Mathematical Modeling for Virtualization in Food Processing

Abstract

The design strategy of a food process must be aimed to provide food safety while retaining optimal organoleptic and nutritional characteristics and, possibly, to optimize the energy consumption. As a matter of fact, it represents a challenge in food process engineering. In this framework, it is essential to determine the interactions among transport phenomena (mass, heat, and momentum) and any other relevant physics for further optimal design and for driving possible innovation. In other technological sectors (like automotive or aerospace industries), virtualization and mathematical modeling are standard methods used for optimal design, while in food process engineering the contribution of such tools has not been fully exploited.
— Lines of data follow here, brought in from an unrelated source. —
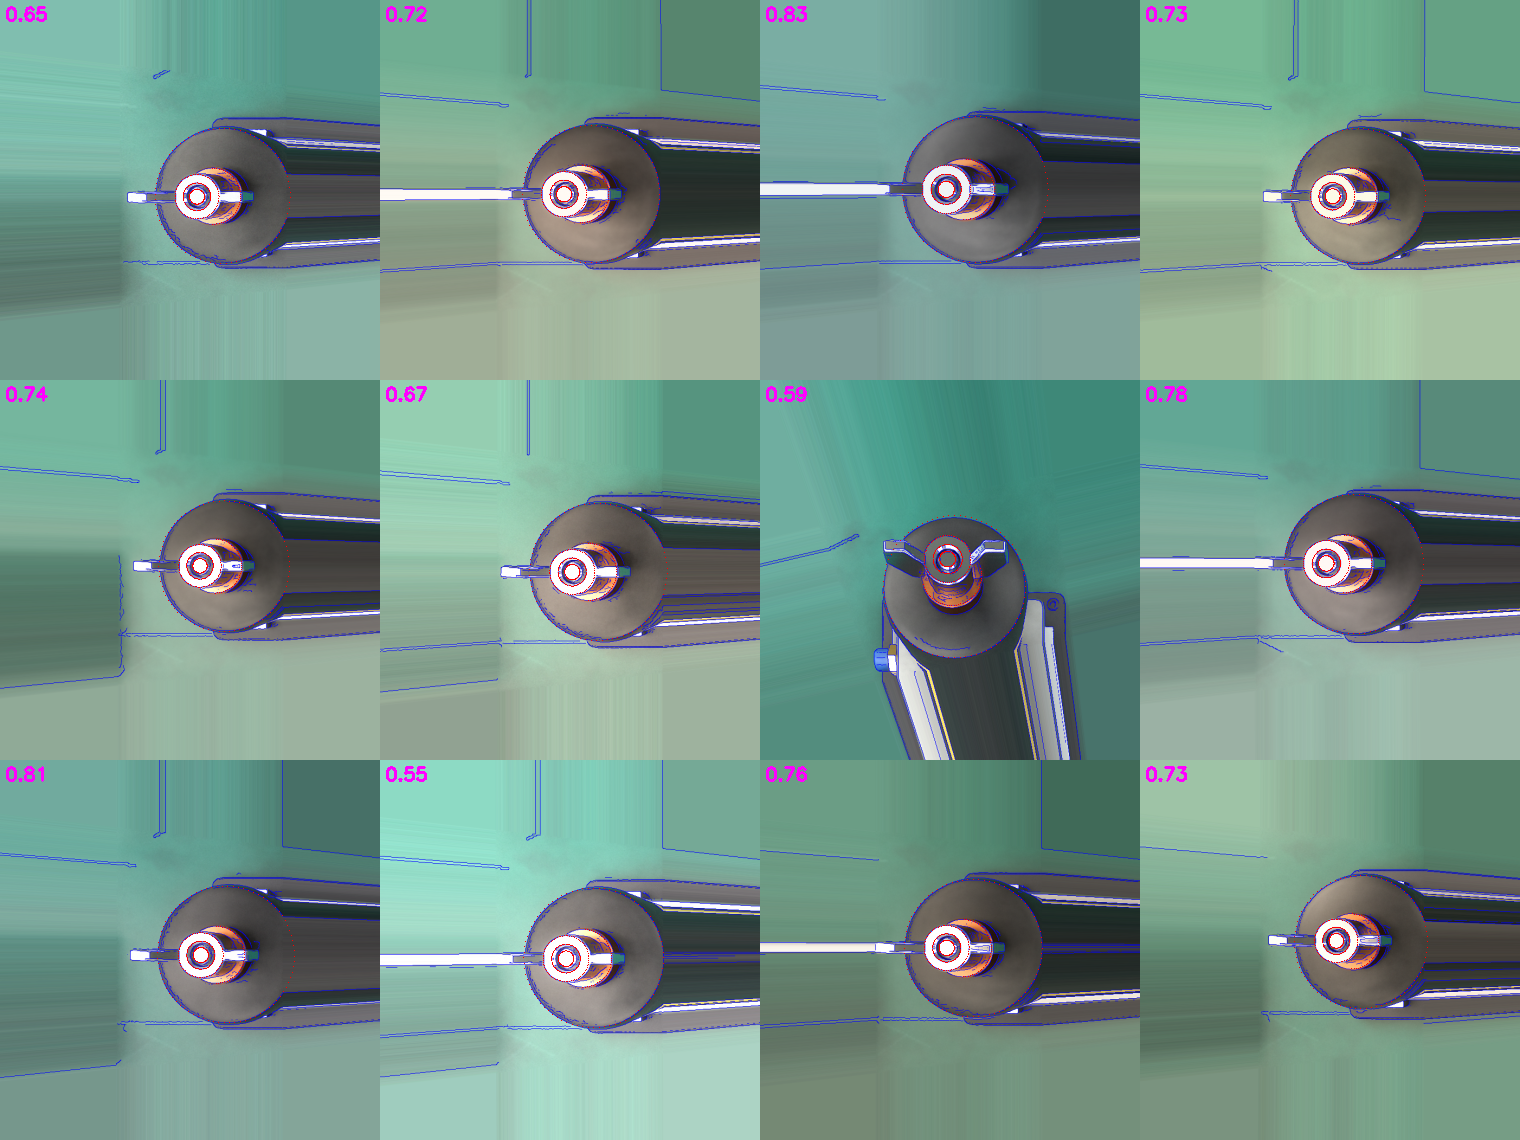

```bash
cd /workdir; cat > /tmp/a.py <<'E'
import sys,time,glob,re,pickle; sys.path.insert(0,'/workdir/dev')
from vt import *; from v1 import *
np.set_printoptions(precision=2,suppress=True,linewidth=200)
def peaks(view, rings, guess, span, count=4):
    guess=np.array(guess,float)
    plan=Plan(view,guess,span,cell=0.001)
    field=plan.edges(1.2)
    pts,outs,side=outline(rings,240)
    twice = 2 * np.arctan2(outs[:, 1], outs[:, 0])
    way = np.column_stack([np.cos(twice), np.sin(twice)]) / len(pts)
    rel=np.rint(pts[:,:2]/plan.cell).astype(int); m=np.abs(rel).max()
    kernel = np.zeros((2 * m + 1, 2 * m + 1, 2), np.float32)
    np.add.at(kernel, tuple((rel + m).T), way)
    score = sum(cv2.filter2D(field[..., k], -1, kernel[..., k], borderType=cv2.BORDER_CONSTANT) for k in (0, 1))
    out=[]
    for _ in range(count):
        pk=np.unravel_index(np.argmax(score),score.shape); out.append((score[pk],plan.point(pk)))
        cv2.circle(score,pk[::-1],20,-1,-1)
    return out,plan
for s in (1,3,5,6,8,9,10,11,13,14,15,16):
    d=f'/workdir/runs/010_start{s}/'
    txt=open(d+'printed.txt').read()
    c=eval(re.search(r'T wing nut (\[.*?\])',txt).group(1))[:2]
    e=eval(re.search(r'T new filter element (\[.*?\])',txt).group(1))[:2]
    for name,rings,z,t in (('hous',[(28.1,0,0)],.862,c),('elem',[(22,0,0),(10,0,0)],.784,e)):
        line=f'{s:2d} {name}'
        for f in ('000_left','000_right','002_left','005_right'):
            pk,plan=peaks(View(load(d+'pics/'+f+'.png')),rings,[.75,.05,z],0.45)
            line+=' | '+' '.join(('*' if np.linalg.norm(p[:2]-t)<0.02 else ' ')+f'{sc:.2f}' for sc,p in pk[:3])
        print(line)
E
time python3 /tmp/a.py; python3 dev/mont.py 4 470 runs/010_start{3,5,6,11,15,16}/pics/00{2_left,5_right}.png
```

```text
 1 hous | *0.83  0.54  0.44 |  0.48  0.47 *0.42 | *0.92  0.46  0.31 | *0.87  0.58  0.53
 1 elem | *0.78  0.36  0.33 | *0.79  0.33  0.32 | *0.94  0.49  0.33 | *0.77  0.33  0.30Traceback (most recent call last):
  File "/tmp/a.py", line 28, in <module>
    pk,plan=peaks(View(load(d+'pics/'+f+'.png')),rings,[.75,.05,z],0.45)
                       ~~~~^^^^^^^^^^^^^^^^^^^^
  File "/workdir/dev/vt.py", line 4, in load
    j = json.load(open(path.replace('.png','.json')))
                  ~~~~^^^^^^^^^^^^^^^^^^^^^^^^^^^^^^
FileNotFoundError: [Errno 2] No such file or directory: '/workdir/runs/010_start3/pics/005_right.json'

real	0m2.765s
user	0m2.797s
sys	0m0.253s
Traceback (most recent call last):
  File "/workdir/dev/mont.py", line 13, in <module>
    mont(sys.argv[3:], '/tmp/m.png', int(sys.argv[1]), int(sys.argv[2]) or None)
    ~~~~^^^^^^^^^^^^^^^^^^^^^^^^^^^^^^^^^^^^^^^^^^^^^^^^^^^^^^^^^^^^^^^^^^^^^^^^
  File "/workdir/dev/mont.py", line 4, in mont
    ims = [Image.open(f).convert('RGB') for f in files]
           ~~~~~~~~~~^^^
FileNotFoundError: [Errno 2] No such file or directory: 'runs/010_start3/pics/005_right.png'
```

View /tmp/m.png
Since virtualization represents a new and sophisticated strategic tool to design and to innovate a process, the objective of this review was to introduce virtualization and mathematical modeling in the food processing industry. For this purpose, motivation and needs for virtualization in food processing were focused, mathematical modeling background and various approaches for modeling were introduced, and solution methods and required initial–boundary conditions with thermal-physical properties were outlined. Also complexity, computational cost, and model validation techniques were critically discussed. Virtualization and mathematical modeling dominate the major requirements to design, optimize, and innovate food processing with their vast opportunities and potentials and they will become a cornerstone of utmost importance to food engineering domain.